G’tt und Welt 05.08.2024

„Die Welt ist Gottes so voll. Aus allen Poren der Dinge quillt er gleichsam uns entgegen“, so staunt Alfred Delp. Er ist im Gefängnis. 37 Jahre alt. Einer von den Frommen. Priester sogar. Jesuit. Und er hört nicht auf, seine Gottesgedanken aufzuschreiben. Die Nazi-Diktatur wollte sein Hoffnung brechen, ihn zum Schweigen bringen - es ist ihr nicht gelungen.
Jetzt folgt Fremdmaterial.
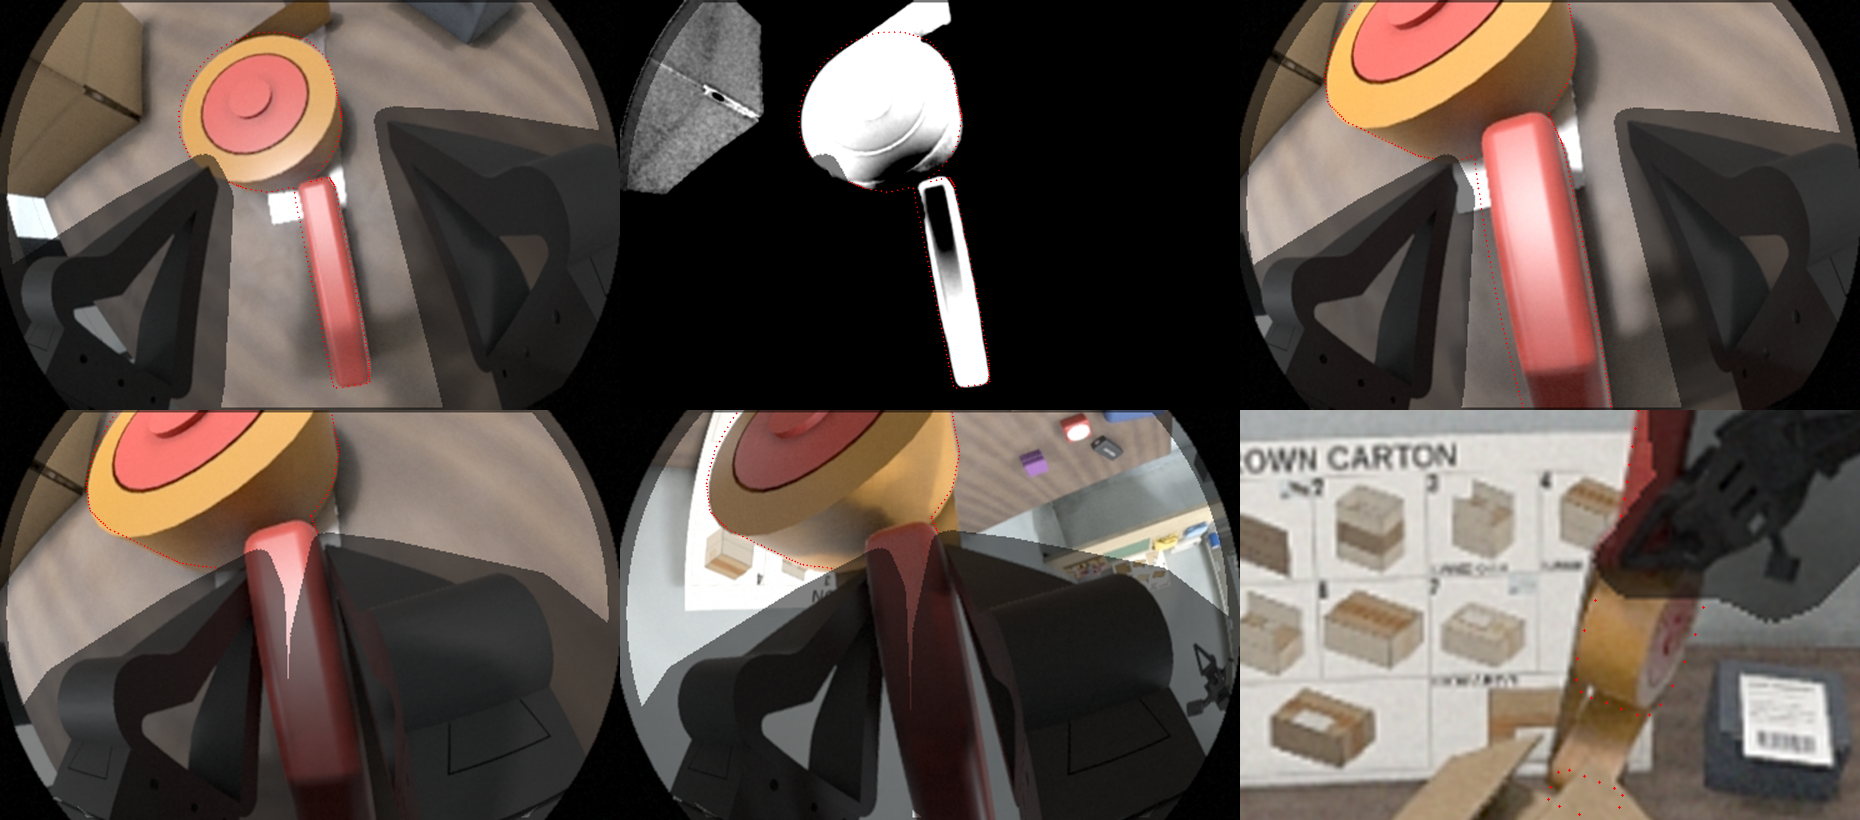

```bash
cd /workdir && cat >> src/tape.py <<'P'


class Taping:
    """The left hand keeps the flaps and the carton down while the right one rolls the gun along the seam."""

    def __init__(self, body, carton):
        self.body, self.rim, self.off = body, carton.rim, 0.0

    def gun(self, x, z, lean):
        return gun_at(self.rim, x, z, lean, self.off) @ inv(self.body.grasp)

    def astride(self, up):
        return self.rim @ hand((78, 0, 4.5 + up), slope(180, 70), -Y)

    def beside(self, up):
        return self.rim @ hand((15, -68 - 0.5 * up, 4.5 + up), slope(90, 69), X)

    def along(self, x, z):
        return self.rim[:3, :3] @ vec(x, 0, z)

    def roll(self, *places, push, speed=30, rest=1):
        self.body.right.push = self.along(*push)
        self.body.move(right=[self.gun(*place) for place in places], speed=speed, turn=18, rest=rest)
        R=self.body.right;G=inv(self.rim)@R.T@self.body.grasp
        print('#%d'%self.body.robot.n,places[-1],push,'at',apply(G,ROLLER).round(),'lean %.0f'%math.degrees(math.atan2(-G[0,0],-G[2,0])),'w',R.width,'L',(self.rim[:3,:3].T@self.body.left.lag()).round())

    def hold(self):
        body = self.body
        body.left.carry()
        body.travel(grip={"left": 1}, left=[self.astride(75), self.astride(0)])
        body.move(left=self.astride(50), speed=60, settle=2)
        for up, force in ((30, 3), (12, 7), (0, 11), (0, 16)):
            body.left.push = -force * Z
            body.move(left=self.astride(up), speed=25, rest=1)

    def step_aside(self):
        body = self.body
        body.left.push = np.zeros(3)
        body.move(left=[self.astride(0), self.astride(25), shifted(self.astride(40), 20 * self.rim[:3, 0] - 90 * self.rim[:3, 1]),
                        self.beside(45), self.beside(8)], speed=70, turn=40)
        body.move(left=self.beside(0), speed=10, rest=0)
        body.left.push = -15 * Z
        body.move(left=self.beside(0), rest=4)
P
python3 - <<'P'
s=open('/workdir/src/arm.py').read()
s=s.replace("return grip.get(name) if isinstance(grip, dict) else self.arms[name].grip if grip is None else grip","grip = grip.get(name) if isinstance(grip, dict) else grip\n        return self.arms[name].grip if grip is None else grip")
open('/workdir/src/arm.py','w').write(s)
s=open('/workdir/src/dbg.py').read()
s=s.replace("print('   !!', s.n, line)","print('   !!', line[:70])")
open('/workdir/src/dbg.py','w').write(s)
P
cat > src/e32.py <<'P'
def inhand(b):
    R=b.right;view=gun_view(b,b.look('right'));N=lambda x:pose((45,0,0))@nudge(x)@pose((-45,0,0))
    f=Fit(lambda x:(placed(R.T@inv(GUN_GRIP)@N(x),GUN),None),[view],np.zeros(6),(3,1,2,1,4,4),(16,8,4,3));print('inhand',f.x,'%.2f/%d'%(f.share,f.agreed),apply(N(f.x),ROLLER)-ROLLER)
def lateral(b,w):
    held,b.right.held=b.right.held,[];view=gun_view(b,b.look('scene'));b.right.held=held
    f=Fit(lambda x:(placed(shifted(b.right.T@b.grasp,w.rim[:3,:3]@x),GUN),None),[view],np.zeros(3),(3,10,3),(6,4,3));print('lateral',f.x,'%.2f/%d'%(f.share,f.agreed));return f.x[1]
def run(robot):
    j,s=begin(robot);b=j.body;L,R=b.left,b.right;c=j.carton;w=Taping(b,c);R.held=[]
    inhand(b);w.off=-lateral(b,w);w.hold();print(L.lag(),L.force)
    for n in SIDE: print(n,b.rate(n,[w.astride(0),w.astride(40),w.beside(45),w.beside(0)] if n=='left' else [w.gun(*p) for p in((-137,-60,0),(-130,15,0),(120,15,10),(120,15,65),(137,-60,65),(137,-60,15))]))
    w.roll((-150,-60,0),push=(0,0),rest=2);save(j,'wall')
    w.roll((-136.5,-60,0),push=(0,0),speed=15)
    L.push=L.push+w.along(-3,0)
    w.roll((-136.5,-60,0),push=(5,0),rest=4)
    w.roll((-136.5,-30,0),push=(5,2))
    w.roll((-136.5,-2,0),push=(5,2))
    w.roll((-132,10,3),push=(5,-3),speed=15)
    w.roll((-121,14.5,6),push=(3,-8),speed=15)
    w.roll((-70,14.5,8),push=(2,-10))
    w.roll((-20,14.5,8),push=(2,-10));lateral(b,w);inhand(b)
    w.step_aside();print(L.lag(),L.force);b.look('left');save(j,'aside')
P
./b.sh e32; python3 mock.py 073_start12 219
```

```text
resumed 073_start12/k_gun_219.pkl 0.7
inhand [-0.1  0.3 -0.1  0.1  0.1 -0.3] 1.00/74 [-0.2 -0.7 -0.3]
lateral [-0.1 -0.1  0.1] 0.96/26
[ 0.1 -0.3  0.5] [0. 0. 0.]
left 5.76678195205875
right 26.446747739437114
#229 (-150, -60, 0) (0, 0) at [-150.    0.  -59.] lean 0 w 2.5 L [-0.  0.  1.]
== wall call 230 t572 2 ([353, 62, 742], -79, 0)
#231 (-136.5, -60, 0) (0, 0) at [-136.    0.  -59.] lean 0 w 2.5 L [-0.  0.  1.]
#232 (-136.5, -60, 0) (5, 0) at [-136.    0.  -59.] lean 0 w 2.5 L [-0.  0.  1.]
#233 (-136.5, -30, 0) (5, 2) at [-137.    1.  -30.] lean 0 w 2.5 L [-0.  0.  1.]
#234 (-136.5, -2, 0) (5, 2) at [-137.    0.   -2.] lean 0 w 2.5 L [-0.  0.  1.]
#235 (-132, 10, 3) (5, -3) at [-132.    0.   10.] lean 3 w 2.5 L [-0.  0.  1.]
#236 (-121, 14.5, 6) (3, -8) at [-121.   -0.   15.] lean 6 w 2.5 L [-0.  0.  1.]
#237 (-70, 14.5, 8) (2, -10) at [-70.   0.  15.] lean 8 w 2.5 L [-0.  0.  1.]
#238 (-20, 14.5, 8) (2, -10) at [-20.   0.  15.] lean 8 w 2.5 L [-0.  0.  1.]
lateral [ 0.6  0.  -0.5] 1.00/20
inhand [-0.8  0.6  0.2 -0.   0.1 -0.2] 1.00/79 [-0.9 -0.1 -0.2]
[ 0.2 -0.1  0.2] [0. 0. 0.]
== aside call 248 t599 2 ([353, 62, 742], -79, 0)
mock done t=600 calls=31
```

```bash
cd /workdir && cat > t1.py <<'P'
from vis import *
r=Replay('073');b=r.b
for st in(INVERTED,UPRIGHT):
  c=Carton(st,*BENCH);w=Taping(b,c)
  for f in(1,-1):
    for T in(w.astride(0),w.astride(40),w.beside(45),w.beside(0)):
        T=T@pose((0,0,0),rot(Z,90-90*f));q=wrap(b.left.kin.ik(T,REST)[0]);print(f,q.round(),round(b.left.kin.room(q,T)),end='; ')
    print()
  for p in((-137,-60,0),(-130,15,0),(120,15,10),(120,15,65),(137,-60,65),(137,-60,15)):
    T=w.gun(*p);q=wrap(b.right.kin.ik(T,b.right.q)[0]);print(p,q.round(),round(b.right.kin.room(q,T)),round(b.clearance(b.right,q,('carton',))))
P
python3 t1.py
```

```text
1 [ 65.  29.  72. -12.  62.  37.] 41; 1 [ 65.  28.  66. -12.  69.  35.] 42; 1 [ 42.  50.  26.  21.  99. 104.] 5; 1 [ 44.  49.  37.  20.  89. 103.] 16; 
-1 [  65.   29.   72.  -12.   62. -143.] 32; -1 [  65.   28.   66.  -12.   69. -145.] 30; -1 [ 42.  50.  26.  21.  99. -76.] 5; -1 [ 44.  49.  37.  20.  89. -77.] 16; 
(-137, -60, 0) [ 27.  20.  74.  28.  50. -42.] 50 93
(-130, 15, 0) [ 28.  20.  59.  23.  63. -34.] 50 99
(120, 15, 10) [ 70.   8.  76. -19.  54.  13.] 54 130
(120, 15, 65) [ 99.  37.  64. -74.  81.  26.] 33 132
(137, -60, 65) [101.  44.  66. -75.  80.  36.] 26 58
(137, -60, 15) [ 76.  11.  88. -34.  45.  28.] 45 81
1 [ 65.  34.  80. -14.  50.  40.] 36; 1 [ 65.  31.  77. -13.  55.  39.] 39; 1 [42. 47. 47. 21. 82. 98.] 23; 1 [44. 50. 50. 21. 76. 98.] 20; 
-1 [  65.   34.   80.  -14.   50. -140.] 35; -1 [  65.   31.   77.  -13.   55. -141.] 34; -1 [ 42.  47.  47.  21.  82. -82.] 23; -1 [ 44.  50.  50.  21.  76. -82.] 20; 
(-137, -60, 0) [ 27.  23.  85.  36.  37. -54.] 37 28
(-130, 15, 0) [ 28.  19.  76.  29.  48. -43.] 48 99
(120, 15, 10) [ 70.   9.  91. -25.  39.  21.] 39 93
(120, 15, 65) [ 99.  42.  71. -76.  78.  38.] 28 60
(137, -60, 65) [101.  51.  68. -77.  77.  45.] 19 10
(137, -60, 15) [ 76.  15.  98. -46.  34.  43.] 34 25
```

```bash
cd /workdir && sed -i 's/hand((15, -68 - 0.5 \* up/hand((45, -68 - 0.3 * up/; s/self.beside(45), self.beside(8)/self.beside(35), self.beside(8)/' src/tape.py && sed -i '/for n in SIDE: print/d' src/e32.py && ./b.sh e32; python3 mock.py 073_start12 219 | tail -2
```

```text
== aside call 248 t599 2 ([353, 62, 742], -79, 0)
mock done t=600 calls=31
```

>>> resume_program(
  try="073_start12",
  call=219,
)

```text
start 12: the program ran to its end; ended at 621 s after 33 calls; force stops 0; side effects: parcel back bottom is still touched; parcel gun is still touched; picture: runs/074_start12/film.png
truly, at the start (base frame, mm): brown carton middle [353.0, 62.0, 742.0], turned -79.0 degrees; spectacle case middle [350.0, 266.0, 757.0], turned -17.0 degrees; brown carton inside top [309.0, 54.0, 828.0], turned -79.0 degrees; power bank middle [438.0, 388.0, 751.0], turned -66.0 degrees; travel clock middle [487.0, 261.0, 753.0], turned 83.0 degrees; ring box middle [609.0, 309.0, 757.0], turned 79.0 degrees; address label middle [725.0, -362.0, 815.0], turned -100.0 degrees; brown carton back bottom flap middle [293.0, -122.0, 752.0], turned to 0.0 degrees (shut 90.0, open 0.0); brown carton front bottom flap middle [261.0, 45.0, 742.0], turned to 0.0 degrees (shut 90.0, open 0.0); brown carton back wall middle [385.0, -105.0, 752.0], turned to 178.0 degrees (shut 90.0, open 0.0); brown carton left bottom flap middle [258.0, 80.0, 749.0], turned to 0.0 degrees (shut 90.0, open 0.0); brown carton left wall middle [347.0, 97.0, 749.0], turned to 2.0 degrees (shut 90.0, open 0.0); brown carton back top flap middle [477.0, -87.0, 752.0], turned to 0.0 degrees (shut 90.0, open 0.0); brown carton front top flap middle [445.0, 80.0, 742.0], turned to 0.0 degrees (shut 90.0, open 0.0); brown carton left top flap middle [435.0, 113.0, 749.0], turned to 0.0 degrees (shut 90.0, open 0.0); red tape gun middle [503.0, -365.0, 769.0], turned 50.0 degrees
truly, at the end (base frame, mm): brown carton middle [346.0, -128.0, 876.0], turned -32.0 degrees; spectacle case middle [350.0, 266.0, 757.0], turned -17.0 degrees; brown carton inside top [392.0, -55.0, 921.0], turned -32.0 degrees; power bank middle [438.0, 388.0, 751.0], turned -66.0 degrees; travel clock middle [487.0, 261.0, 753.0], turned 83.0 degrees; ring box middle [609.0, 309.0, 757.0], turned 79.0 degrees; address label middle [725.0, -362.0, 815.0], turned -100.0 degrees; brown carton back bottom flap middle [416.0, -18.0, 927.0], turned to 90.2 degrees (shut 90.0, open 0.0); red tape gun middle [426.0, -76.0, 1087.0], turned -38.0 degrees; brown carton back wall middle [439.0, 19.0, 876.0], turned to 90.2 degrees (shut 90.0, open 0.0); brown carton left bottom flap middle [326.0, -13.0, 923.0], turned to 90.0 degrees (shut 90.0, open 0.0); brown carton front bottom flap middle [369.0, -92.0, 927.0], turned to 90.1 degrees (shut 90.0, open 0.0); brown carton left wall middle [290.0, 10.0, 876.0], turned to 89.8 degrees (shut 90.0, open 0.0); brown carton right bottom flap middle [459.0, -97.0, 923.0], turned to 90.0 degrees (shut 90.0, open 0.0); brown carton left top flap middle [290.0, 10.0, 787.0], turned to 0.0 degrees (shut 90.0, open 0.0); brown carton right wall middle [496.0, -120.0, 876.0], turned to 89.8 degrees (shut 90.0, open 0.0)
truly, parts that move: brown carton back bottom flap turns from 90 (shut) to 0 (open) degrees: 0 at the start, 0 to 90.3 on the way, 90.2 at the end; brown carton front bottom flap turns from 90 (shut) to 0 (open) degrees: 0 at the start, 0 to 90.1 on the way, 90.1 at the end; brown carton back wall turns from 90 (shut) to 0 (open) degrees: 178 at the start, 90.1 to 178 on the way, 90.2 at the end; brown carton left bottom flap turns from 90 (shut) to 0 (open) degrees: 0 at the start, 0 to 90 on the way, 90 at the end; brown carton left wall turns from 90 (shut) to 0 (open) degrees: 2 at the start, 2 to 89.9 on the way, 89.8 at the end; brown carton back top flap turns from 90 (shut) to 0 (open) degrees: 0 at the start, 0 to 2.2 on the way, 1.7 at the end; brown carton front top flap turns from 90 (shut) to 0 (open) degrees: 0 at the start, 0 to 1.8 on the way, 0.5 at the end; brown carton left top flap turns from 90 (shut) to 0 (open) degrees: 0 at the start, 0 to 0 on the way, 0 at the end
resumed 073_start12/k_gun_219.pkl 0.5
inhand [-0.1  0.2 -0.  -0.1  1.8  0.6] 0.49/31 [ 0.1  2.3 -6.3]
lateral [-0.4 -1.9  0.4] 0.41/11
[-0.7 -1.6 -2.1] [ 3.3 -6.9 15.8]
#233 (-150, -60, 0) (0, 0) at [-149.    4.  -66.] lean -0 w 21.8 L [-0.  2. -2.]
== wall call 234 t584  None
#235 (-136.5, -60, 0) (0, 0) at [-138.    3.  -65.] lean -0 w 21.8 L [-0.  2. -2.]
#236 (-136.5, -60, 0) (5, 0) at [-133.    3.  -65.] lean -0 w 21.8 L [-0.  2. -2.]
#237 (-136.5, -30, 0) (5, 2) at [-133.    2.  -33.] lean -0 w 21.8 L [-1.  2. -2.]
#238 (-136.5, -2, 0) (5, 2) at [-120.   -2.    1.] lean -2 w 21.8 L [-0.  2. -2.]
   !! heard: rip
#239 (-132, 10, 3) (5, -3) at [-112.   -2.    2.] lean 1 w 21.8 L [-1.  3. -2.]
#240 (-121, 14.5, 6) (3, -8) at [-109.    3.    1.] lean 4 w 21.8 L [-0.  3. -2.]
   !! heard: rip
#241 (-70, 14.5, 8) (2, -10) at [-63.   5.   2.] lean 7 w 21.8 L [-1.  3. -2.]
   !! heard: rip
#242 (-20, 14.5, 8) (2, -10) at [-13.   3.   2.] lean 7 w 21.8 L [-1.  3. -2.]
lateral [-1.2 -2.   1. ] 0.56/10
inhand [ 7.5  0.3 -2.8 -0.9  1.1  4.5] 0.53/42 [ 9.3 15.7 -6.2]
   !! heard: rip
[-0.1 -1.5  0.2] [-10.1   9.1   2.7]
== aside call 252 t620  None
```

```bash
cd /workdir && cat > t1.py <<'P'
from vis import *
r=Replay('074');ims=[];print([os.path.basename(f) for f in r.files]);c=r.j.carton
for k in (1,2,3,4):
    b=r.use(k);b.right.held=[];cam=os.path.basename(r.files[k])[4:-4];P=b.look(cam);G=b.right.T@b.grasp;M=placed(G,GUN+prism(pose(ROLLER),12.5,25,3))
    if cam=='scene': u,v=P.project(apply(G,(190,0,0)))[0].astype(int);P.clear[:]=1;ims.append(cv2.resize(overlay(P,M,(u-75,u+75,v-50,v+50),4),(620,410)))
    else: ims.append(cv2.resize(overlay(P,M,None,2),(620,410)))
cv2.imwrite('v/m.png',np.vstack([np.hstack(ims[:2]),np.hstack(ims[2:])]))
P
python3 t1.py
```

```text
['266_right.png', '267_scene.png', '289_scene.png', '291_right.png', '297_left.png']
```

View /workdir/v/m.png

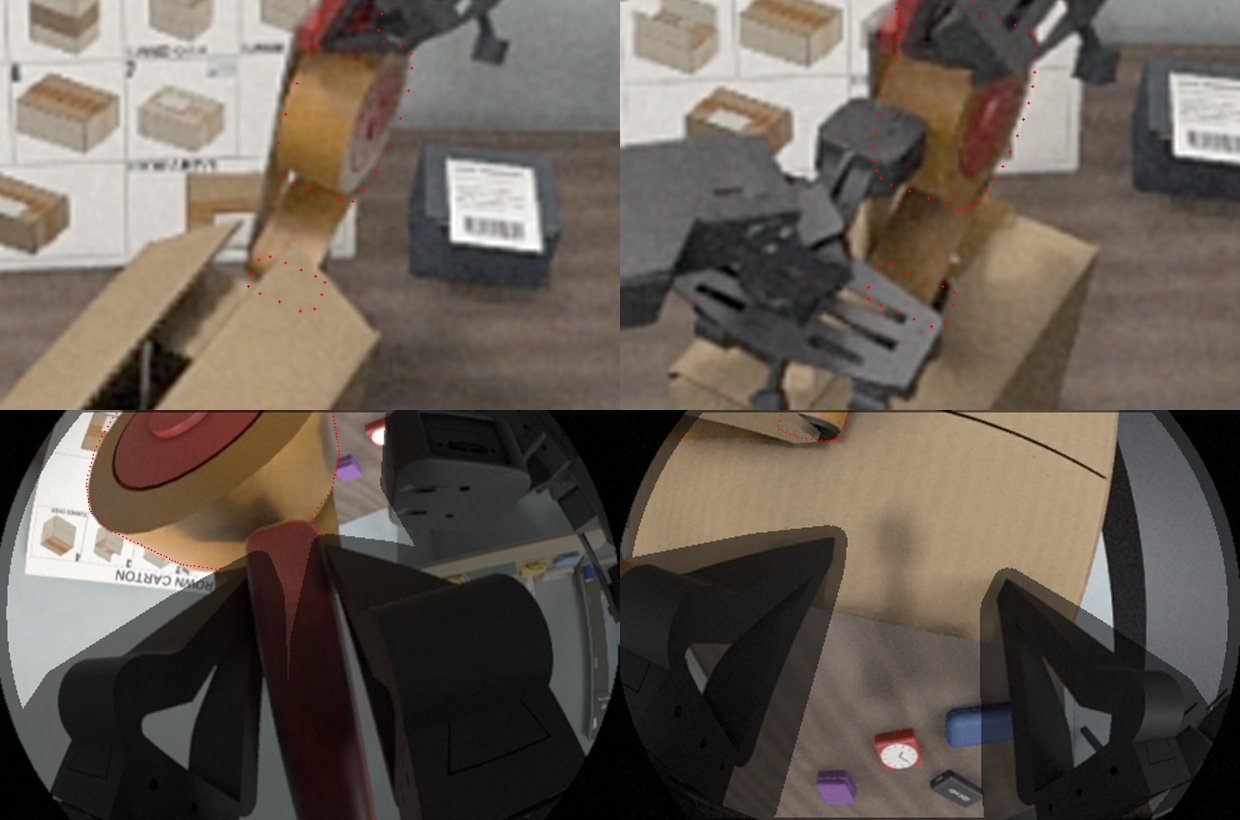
Ich werde diesen unerhörten Satz nicht los, seit ich ihn das erste Mal gehört habe. „Gott quillt aus allen Poren der Dinge gleichsam uns entgegen.“ Wirklich? Wie kann Alfred Delp das schreiben - in seiner Situation? Seine Worte sprudeln in mir, zwischen meinen Gedanken, in meinem Alltag. Wie eine Quelle. Ich kann sie nicht unterdrücken. Sie drängen immer wieder an die Oberfläche meines alltagstauglichen Bewusstseins. Wie kann man lernen, die Welt so zu sehen? Ohne blind zu sein für die Fakten, Fakten, Fakten… Ich möchte mich auf die Suche machen: nach dieser Welt, die G’ttes so voll sein soll.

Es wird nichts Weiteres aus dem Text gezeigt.